In this opinion, we focus only on the factual background as it relates to Huff’s specific
claims in his postconviction motion. These claims relate to the issue of whether Huff was driving
under the influence of alcohol at the time of the accident, which was the underlying basis for the
motor vehicle homicide charge. For a more extensive background of the underlying facts in this
case, we direct the reader to the Nebraska Supreme Court’s opinion on direct appeal. See id.
1. EVIDENCE AT HUFF’S TRIAL
At trial, there was conflicting evidence regarding how much alcohol Huff had consumed
the day of the accident. Huff testified that he only had four drinks that day. He admitted drinking
one beer during his first visit to the Wagon Wheel Inn, two Jägerbombs while he and Ryan
Markwardt were at a second bar, Thelma Lou’s, and part of another beer when he returned with
Markwardt to the Wagon Wheel Inn. Dianna Wilhelms, a bartender at the Wagon Wheel Inn,
testified that she served Huff only two beers and remembered that Huff did not finish the second.
Markwardt, on the other hand, testified that Huff had been drinking more than him that
day. Markwardt testified that when he arrived at the Wagon Wheel Inn after finishing work for
the day, Huff was already there with a beer in front of him. Markwardt estimated that Huff drank
four to five beers while they were at the Wagon Wheel Inn the first time that afternoon.
Markwardt claimed that after leaving the Wagon Wheel Inn, he and Huff walked to a second bar.
Markwardt testified that they had a couple of beers and a couple of Jägerbombs at the second
bar.
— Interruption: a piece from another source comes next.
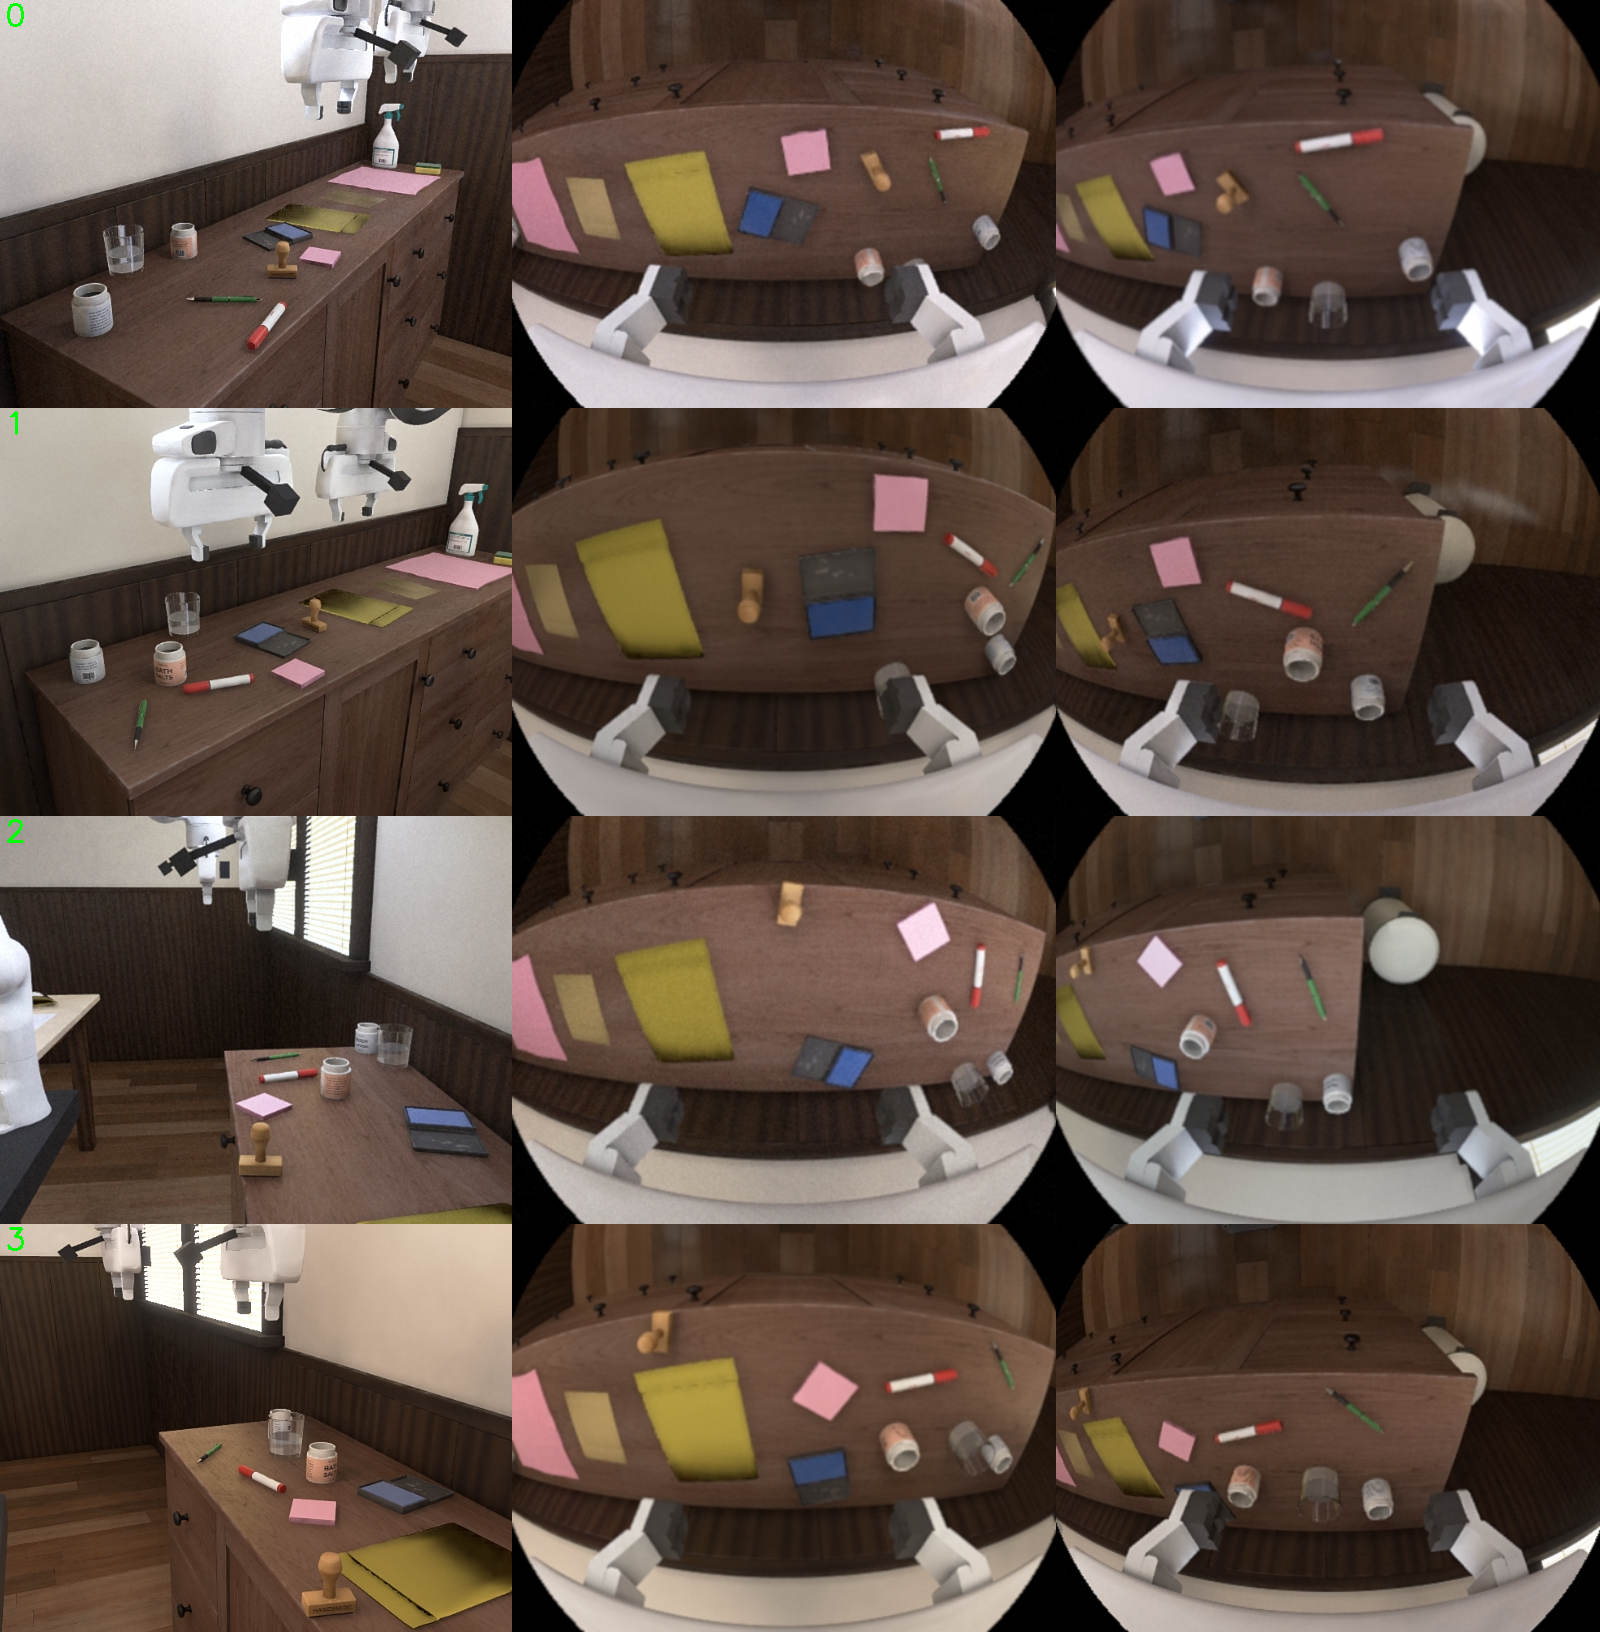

Markwardt stated that after leaving the second bar, they stopped at a general store before
returning to the Wagon Wheel Inn for a couple more beers and a cocktail. Markwardt’s blood
was tested that day, approximately 1½ hours after the accident, and his blood alcohol level was
.13 grams of alcohol per 100 milliliters of blood.
A number of witnesses observed Huff’s demeanor at the scene of the accident. Mike
Pruitt was “cutting beans” in a nearby field at the time of the accident and responded to the scene
soon after seeing Huff’s vehicle go into the ditch. He stated that when Huff asked to use his
telephone, there was an obvious smell of alcohol on Huff’s breath. He also testified that Huff
was “stumbling around” after the accident. Sgt. Lee Lozo of the Furnas County sheriff’s office
was the first officer to arrive on the scene. Lozo testified that he observed Huff to be “very
upset” and could smell a strong odor of alcohol coming from Huff. Lozo arrested Huff for
suspected driving under the influence (DUI) and arranged to have Huff transferred to a hospital
for a blood draw. During his testimony, Lozo explained that he did not ask Huff to perform any
field sobriety tests because of the chaotic nature of the scene, Huff’s emotional state, and Huff’s
invocation of his right to counsel.
Deputy Vernon Levisay transported Huff to the hospital to attempt a blood draw, which
Huff later refused. Levisay testified that he could smell a strong odor of alcohol coming from
Huff. In addition, Levisay noted that Huff’s eyes were bloodshot and glazed and that he had
extreme difficulty walking. Levisay also reported that Huff vomited twice--once before getting
into Levisay’s patrol car and once in the patrol car while en route to the hospital. Levisay also
testified that during the trip to the hospital, Huff’s speech was noticeably slurred.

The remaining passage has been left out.